For instance I conveniently have the following numbers for my irons: LW 100, SW 100-110, GW 120-125, PW 140, 9i 150, 8i 160, 7i 170, 6i 190, 5i 200, 4i 210, 3i 230 etc…

Now those are really “convenient numbers” aren’t they? They are all base ten basically. But if I were to take a 7i and hit say 30 shots and shoot the average I could come up with a fairly exact distance my 7i really goes. I bet it isn’t exactly 170 yards. Maybe it’s 167. Maybe it’s 175?

So take that information onto the course. The pin is exactly 180 yards away. But the front of the green slopes away from you. The front of the green is 175 yards. After shooting my 7i I determine it goes exactly 175 yards. I choose 7i, hit the front of the green and the ball rolls down to exactly pin high.

That kind of data could only be determined with a range finder, or spending hours pacing off shots on the range. You can’t really pace off shots like Bobby Jones used to because you’d either be killed by other golfer’s shots on the range, or kicked off by the marshall.

Conclusion

Some more “traditional” or “old fashioned” types may poo-poo range finders but they’re just another advancement in the game of golf like balata and steel shafts were in their day.

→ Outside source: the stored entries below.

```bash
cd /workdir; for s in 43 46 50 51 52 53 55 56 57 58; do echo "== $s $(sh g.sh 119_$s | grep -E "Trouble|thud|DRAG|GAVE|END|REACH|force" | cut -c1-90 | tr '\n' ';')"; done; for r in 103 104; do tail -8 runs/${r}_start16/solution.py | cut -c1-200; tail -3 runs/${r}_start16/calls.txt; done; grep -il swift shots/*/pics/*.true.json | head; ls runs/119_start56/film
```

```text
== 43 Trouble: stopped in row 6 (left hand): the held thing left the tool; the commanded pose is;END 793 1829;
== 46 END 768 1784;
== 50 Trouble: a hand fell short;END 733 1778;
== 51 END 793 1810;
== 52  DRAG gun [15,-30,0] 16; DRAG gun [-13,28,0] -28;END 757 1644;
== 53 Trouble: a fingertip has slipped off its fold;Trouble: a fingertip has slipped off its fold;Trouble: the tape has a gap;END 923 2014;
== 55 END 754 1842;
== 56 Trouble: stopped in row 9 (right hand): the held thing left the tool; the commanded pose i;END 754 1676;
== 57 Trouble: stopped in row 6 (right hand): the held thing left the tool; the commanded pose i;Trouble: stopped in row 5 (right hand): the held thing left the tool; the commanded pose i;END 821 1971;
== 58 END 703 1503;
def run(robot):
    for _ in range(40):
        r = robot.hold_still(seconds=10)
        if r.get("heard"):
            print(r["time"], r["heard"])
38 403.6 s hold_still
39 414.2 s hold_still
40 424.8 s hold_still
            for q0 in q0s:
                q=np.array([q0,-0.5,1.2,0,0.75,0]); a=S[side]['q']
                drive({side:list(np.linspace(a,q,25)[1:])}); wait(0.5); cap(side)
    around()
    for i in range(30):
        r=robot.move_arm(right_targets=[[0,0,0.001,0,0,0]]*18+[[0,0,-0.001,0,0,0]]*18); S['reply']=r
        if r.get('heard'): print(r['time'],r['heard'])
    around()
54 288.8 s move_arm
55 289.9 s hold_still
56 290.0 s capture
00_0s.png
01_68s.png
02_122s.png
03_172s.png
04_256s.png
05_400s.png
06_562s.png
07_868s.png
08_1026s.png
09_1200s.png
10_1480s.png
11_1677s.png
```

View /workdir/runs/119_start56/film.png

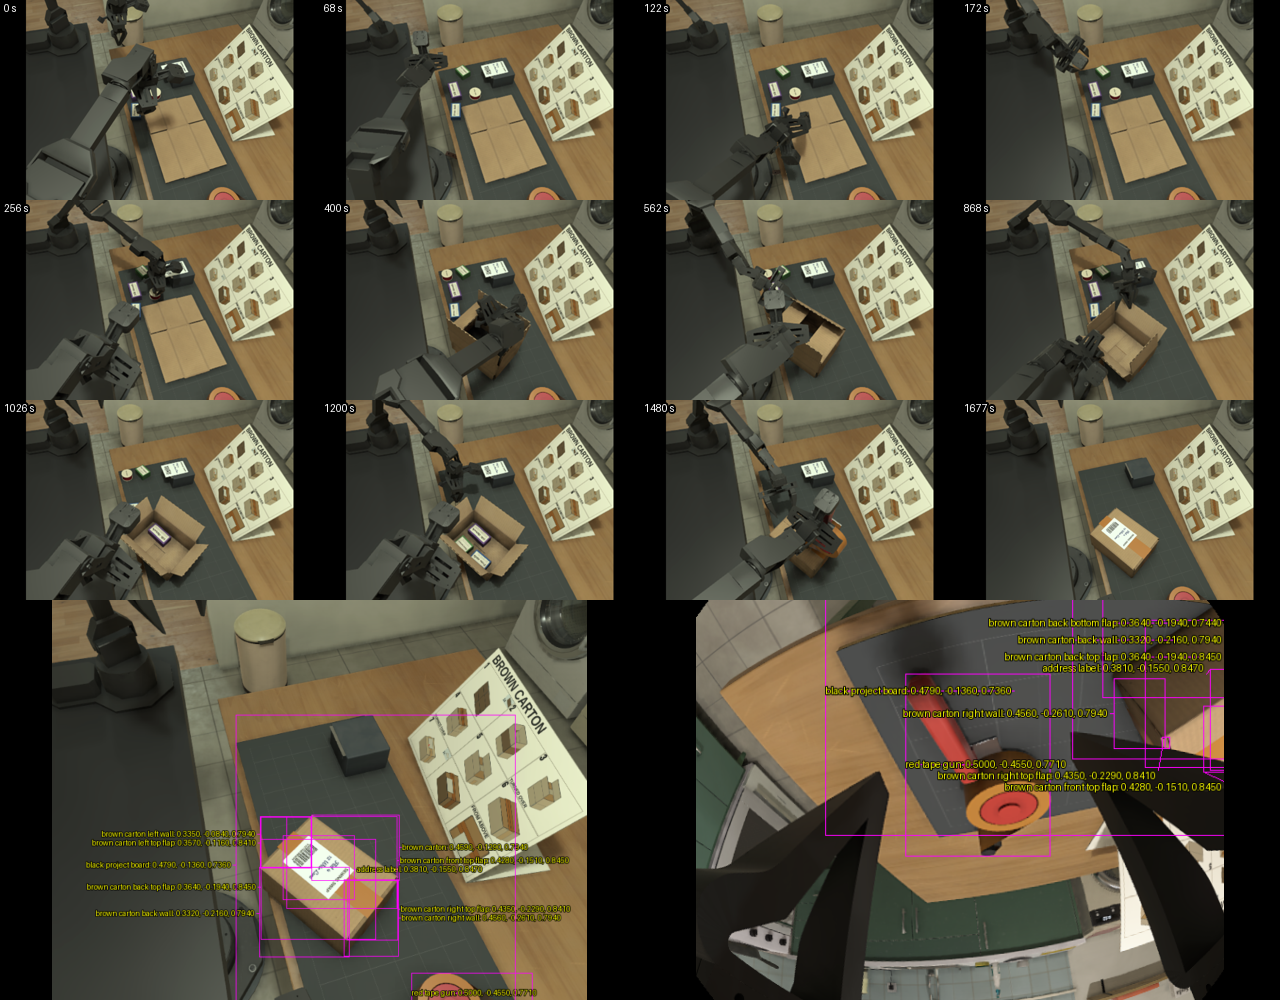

I think when used properly range finders can increase the pace of play and give the player better data on his game. Having more confidence in club selection and distances can only help the player’s confidence and help him execute good shots which go the right distance. For most amateurs especially, distance is a big “unknown.” Most amateurs come up short on the majority of their approach shots.